Six honest questions about porn and sex. Just you.
Maybe someone pointed you here. Maybe you’ve been wondering on your own. Either way — no score, no label, no one watching. Two minutes of telling yourself the truth about porn and sex, the thing almost no man lets himself do.
Your answers never leave this page — nothing is sent, nothing is stored.
Sexual thoughts take up more room in my head than I’d like — in the quiet, in the stress, in the boredom.
Almost every man feels what you just felt.
You are not the exception, and you are not uniquely broken. This doesn’t mean you don’t love the Lord. It doesn’t mean you’re a bad man. It means you’re human — in a world built to pull you under — and you just did the rare, brave thing and looked straight at it.
The clinicians who study this call the pattern you just recognized compulsive — not a character flaw, but a coping pattern with a wound underneath. Naming it honestly isn’t condemning yourself. It’s where the healing starts.
I’m Luke. I built this, and I’m not a brand.
I was ten the first time. Thirty-eight before I told the truth out loud.
I tried everything — willpower, prayer, starting over — and stayed stuck for years.
What finally freed me wasn’t trying harder. It was no longer doing it alone.
You’re not too far gone. I wasn’t.
It may not be taking more than you meant to give.
From your answers, this doesn’t seem to be running your life right now — and that’s worth being grateful for. But you came here for a reason. If it ever starts to ask for more than you want to hand it, the door is right here. No shame on either side of it.
I’m Luke — I built this. I carried this from age ten to thirty-eight before I told the truth.
If it ever does start to take more than you meant to give, you won’t have to face it alone.
What each question was really asking.
Six quiet markers that, together, tend to mean something has started to take more than you meant to give.
How much room it takes up
Preoccupation is the first marker — when your mind keeps drifting back in the quiet, the stress, the boredom. It isn’t about how often you act; it’s about how much of your attention it quietly claims.
What you keep in the dark
Secrecy is the soil this grows in. When a part of your life has to stay hidden from the people closest to you, the hiding itself does damage — it slowly separates the man others see from the man you actually are.
The times you tried
Having tried to stop — more than once — and watched it not hold is not a sign of weak character. It’s a sign that willpower alone was never the right tool. Something underneath needs tending, not just resisting.
The cost to the people you love
When you sense that someone you love would be hurt by the whole of it, that ache is information. It means this has stopped being only yours — it’s touching the relationships that matter most.

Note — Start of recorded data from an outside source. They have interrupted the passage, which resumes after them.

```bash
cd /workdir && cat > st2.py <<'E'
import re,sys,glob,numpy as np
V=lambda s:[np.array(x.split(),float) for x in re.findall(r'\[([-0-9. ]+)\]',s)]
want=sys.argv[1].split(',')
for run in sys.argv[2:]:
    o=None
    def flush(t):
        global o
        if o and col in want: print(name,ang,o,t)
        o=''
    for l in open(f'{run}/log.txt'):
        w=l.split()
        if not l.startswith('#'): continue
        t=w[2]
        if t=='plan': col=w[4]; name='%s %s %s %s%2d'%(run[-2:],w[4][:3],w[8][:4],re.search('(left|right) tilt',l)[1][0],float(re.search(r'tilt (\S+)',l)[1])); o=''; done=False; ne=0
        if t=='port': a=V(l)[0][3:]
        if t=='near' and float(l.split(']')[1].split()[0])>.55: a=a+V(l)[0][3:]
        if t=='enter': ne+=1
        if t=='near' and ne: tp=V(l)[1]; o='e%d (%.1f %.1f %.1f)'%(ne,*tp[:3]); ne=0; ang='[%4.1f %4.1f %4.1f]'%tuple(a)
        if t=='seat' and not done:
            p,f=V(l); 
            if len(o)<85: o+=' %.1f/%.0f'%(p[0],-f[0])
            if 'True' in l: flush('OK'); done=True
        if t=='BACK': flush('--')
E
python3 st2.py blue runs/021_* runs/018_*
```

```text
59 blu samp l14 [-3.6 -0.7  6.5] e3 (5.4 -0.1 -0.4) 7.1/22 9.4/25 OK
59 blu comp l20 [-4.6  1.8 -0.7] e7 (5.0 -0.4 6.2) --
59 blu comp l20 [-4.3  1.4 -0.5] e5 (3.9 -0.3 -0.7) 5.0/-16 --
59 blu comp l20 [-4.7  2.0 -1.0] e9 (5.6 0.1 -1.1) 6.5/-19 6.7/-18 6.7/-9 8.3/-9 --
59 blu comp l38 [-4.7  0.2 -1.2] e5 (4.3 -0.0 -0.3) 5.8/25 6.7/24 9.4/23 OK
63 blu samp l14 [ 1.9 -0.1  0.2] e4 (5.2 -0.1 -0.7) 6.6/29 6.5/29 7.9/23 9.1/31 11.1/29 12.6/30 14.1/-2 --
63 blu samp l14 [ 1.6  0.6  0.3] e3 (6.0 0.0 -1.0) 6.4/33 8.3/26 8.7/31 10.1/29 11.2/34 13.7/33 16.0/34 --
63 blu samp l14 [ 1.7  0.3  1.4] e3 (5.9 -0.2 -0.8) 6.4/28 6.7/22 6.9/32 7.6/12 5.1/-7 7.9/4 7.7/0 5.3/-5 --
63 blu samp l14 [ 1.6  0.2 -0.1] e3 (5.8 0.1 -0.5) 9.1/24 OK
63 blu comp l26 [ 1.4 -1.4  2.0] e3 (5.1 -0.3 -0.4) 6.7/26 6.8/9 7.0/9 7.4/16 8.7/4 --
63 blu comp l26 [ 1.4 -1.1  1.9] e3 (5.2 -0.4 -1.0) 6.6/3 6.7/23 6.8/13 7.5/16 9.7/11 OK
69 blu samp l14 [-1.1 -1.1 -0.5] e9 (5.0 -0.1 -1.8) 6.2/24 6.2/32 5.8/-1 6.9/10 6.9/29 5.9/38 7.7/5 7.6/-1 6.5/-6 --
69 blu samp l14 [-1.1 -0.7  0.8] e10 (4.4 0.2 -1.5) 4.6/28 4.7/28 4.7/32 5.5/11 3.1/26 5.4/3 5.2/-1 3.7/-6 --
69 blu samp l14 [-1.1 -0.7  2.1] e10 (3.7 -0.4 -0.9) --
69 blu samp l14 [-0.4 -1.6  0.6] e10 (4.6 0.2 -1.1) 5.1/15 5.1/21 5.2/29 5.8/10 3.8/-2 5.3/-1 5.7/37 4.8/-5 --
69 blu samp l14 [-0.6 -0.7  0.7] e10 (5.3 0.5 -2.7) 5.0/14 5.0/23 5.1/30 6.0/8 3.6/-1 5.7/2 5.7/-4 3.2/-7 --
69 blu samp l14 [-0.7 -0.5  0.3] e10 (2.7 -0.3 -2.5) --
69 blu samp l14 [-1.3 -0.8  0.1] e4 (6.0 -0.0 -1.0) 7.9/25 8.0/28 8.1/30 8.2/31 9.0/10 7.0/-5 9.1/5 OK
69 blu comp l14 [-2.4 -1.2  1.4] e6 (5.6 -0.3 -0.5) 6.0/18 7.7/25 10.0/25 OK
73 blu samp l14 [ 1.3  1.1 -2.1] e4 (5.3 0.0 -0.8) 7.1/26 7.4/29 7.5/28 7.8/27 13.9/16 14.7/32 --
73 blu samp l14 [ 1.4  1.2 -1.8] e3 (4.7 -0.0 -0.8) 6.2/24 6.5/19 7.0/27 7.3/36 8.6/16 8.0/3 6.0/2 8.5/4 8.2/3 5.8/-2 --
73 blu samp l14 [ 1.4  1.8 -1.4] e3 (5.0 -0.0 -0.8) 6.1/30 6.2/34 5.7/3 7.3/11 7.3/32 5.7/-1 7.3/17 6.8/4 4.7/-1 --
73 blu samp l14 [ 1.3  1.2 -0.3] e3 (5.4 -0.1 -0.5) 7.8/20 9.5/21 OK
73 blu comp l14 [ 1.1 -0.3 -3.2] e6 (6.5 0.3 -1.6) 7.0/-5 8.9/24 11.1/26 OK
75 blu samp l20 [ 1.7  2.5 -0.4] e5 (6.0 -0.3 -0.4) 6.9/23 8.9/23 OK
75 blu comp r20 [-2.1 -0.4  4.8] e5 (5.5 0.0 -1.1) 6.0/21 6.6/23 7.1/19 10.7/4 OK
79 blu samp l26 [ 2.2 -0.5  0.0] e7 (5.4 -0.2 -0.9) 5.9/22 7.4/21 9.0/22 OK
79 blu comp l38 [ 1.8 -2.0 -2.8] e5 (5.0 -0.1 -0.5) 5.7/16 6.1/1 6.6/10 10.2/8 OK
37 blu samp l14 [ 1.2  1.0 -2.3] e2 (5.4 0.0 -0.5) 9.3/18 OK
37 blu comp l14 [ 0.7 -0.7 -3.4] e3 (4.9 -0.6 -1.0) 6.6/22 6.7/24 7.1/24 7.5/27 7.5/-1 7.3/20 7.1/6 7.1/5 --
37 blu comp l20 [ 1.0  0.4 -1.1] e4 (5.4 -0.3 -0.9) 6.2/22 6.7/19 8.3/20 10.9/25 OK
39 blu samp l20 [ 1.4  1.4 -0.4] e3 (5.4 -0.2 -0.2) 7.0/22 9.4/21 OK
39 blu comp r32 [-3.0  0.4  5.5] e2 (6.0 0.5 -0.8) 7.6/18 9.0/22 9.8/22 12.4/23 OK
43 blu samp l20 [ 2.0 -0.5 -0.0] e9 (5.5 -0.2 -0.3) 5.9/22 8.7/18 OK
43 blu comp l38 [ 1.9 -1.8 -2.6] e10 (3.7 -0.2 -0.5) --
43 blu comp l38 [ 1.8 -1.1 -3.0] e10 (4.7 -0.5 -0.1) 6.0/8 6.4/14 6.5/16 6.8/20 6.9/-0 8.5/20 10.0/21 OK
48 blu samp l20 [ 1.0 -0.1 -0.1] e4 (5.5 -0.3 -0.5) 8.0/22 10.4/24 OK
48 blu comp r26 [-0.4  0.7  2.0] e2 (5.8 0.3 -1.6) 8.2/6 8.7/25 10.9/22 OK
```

The moments it’s stronger than your will
Feeling, at times, that the pull is stronger than your decision to stop is the marker most men are most ashamed of. It’s also the most human. The brain learns a path to relief and runs it automatically — that can be unlearned, with help.
The emptiness afterward
The low, hollow, far-from-yourself feeling that follows is the tell that this was never really about pleasure. It was about reaching for comfort, or numbness, or escape — and the emptiness is the wound underneath asking to be heard.
This is the shape Patrick Carnes mapped decades ago — the clinician who first named compulsive sexual behavior as a trauma response, not a moral failure. Something happened to me, not something is wrong with me. It’s the shape Bramble is built around.
Honest answers.
How do I know if porn has become a problem for me?
It usually isn’t about how often. It’s about whether it has started to take more than you meant to give — your attention, your honesty, your closeness with the people you love. The six markers above tend to show up together. The more of them you recognize, the more it’s worth taking seriously — gently, and not alone.
Is watching porn common among Christian men?
Far more common than most men believe. Research from Barna and Pure Desire Ministries found that roughly three in four Christian men view pornography on some level. Struggling with this does not mean you don’t love the Lord, and it does not make you a bad man. It makes you human, in a world engineered to pull you under.
What is this reflection based on?
It draws on the PATHOS screening questionnaire (Carnes et al., 2012), a six-item tool clinicians use to help identify compulsive sexual behavior. This page is a private self-reflection — not a diagnosis or medical advice. It’s here to help you see clearly and, if you want it, take a next step.